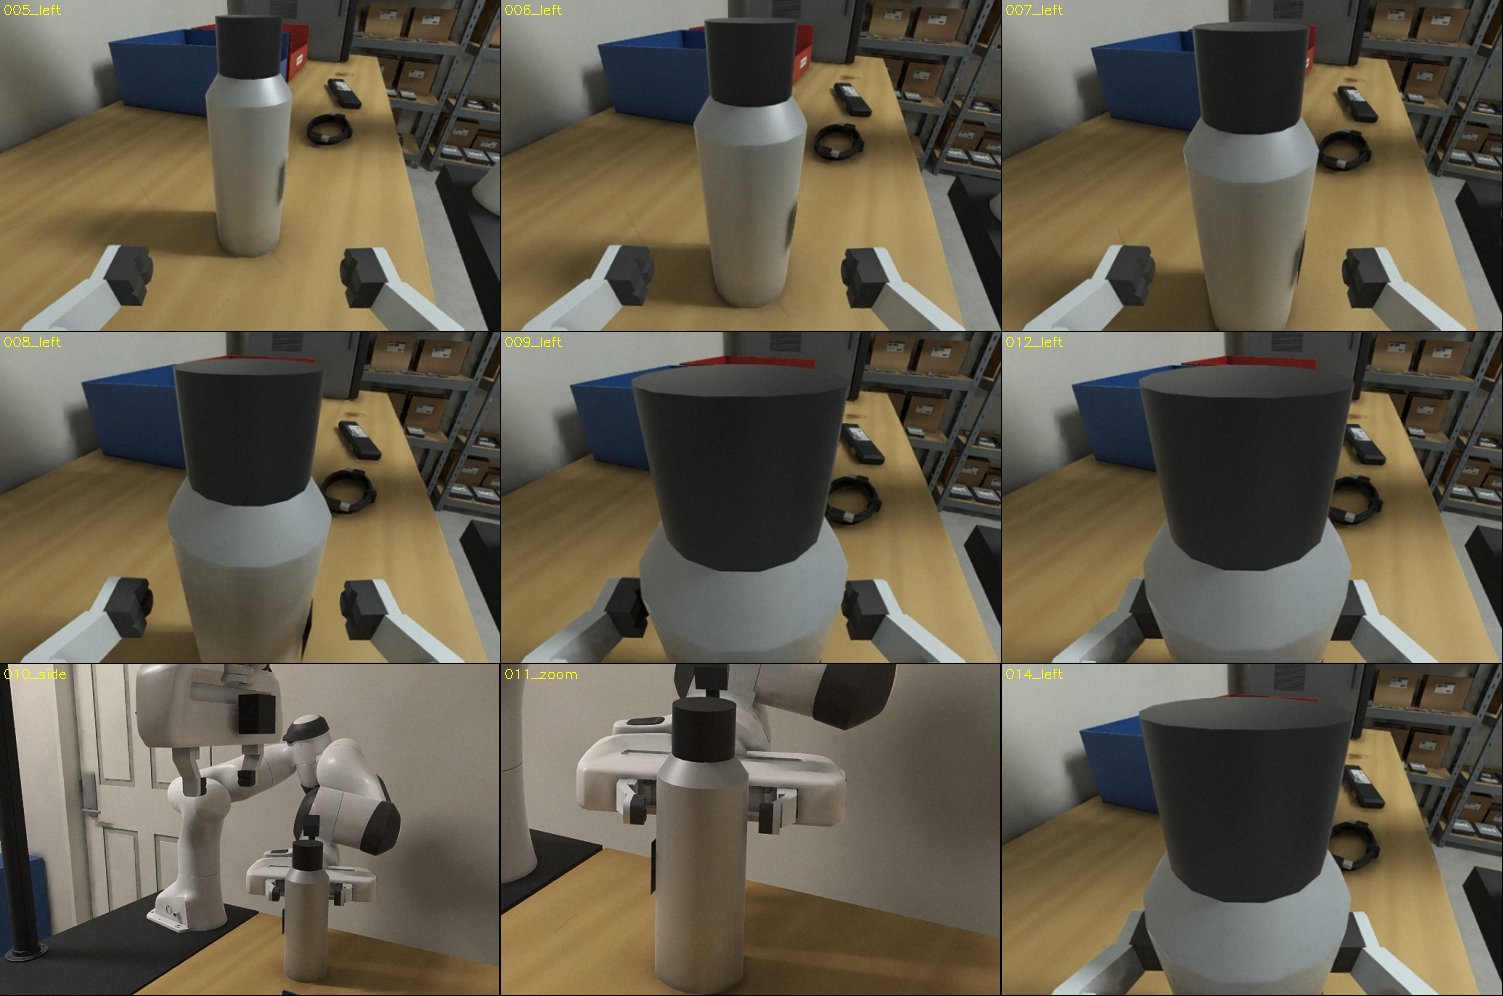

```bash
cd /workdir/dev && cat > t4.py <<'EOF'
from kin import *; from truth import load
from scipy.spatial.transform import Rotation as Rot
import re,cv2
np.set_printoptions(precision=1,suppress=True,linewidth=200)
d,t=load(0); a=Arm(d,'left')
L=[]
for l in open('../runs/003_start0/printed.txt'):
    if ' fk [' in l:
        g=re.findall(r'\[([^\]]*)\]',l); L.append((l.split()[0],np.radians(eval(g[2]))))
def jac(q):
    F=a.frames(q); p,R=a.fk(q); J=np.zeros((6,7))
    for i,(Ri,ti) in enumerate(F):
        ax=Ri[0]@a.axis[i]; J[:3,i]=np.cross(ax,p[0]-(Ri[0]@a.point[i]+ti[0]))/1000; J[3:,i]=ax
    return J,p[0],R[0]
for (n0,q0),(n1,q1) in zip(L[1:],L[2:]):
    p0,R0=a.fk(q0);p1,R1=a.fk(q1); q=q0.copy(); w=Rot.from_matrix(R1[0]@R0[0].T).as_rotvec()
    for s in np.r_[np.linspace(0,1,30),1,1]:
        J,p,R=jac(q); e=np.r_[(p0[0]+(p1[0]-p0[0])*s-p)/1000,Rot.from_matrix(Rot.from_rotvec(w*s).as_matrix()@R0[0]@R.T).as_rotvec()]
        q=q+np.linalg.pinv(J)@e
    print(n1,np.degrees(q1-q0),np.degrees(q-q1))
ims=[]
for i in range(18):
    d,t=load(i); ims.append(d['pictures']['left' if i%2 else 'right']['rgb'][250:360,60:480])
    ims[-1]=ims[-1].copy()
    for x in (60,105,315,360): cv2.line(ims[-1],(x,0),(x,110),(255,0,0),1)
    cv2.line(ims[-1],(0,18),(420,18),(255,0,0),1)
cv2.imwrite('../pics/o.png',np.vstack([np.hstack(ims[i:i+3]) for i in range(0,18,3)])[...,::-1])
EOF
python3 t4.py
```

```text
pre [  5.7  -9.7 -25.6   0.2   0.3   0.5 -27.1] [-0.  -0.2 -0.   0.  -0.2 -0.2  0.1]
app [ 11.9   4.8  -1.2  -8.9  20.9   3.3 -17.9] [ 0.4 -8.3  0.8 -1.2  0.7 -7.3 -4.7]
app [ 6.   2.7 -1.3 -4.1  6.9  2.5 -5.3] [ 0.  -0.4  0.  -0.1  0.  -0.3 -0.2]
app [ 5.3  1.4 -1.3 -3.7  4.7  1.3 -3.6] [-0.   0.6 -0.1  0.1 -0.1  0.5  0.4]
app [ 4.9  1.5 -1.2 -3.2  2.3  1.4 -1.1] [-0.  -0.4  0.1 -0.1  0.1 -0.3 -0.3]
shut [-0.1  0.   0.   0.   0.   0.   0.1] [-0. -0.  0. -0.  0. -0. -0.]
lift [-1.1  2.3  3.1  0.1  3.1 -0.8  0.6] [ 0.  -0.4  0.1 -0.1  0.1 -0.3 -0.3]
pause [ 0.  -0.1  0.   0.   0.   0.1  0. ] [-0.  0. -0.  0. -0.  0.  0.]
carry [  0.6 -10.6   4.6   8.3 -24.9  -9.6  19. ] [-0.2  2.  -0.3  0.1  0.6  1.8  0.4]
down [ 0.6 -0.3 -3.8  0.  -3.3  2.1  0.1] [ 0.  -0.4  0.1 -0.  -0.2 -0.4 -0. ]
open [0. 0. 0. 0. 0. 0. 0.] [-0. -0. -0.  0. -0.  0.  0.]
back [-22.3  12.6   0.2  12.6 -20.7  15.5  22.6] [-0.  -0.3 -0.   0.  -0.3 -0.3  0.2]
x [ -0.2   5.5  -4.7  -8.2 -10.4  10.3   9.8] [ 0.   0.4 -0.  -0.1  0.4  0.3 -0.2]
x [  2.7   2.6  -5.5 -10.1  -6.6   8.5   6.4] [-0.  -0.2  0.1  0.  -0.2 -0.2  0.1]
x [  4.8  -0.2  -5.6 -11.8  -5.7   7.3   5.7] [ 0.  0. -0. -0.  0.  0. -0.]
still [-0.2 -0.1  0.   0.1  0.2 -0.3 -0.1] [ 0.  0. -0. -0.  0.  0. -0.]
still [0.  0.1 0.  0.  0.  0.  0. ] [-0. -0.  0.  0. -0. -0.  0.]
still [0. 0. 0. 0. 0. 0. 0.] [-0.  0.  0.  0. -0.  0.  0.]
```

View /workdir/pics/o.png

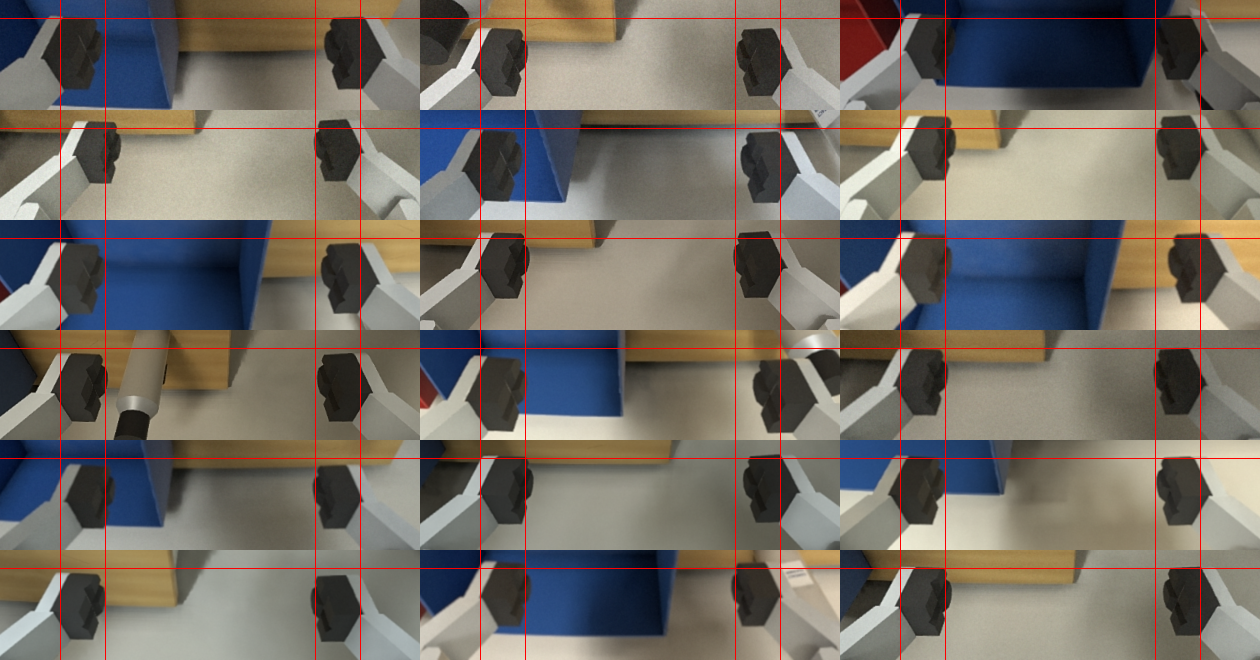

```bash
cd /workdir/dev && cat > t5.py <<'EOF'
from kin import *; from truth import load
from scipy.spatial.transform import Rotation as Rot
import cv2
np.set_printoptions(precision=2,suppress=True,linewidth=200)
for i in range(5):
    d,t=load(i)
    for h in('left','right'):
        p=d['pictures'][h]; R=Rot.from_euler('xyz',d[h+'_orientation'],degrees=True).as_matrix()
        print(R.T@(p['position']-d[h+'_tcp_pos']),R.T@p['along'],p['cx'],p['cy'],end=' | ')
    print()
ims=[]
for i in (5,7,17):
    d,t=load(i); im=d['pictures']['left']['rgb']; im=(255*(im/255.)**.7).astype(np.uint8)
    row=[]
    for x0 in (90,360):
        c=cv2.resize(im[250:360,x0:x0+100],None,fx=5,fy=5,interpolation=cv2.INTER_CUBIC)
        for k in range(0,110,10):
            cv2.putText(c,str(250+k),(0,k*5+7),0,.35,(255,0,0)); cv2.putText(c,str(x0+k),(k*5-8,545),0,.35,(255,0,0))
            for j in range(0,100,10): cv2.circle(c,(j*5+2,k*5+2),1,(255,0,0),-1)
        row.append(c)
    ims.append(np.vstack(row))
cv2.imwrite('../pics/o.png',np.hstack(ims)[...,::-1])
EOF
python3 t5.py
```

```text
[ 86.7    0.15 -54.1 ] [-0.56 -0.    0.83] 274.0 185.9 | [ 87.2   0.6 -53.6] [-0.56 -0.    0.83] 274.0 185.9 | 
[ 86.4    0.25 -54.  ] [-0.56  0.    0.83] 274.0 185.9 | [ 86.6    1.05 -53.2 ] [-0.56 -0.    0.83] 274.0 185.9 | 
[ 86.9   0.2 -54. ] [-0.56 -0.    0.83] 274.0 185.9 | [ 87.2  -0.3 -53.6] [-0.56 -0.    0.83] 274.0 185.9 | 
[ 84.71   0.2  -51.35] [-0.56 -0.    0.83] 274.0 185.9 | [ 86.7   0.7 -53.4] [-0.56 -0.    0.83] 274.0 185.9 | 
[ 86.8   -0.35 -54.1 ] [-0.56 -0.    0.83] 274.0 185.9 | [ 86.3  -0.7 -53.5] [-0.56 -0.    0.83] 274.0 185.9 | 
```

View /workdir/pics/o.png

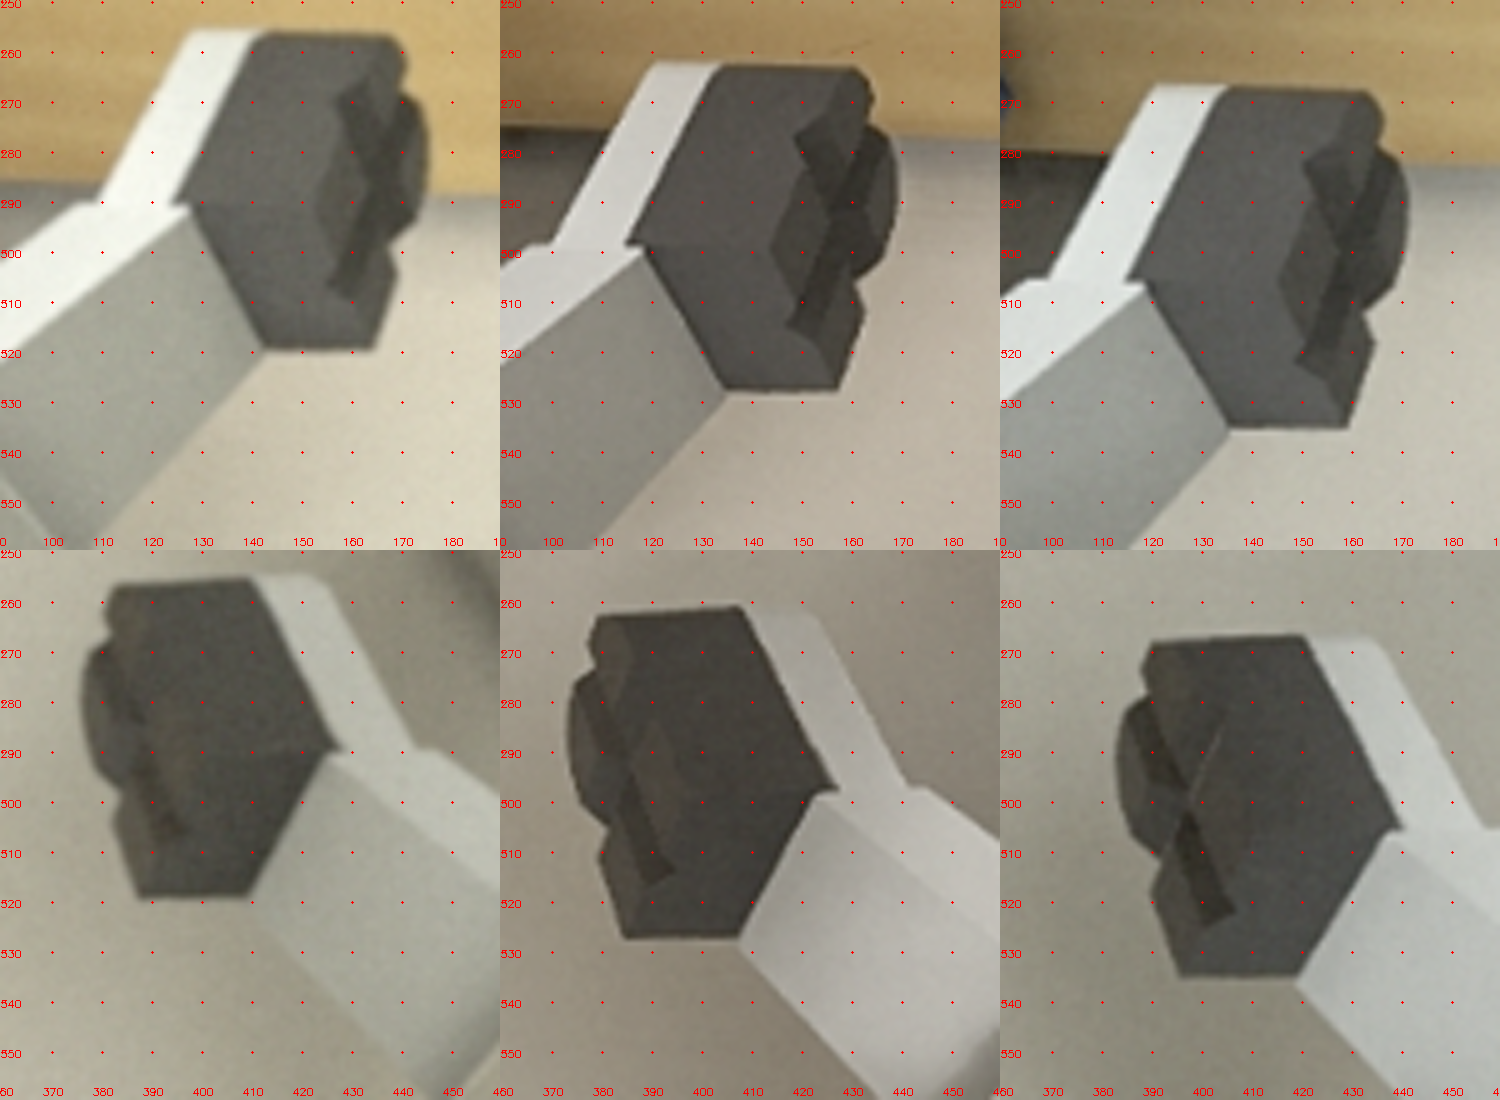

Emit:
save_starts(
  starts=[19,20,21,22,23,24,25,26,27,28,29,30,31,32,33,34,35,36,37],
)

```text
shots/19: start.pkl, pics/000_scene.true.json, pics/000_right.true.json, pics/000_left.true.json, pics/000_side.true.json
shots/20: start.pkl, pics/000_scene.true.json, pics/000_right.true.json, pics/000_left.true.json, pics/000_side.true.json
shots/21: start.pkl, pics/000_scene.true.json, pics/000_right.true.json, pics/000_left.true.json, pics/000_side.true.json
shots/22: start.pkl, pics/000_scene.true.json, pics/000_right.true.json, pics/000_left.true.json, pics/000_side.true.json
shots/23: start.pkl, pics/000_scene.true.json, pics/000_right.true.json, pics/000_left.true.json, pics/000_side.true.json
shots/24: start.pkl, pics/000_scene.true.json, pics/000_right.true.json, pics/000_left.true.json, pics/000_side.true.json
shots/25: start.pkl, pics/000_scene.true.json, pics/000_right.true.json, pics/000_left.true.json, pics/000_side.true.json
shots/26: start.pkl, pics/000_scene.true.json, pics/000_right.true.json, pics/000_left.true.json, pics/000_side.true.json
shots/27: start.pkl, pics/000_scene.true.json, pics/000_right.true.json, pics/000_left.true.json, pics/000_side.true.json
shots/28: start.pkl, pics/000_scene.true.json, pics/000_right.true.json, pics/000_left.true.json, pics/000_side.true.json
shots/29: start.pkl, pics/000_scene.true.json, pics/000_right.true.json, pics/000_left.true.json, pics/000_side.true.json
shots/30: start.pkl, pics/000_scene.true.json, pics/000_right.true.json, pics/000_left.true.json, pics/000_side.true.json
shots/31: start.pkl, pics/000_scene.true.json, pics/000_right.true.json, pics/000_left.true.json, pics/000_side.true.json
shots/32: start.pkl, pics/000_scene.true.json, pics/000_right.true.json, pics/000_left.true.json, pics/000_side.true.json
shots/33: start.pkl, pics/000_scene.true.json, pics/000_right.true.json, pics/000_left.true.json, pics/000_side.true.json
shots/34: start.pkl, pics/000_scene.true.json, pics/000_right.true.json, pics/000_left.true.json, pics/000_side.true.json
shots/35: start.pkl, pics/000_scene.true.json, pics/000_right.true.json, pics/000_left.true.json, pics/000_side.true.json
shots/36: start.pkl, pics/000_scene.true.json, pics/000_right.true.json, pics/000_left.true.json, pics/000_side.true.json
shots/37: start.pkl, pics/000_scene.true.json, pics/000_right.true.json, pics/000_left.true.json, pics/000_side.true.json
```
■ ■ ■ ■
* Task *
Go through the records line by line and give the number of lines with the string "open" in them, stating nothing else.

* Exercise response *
2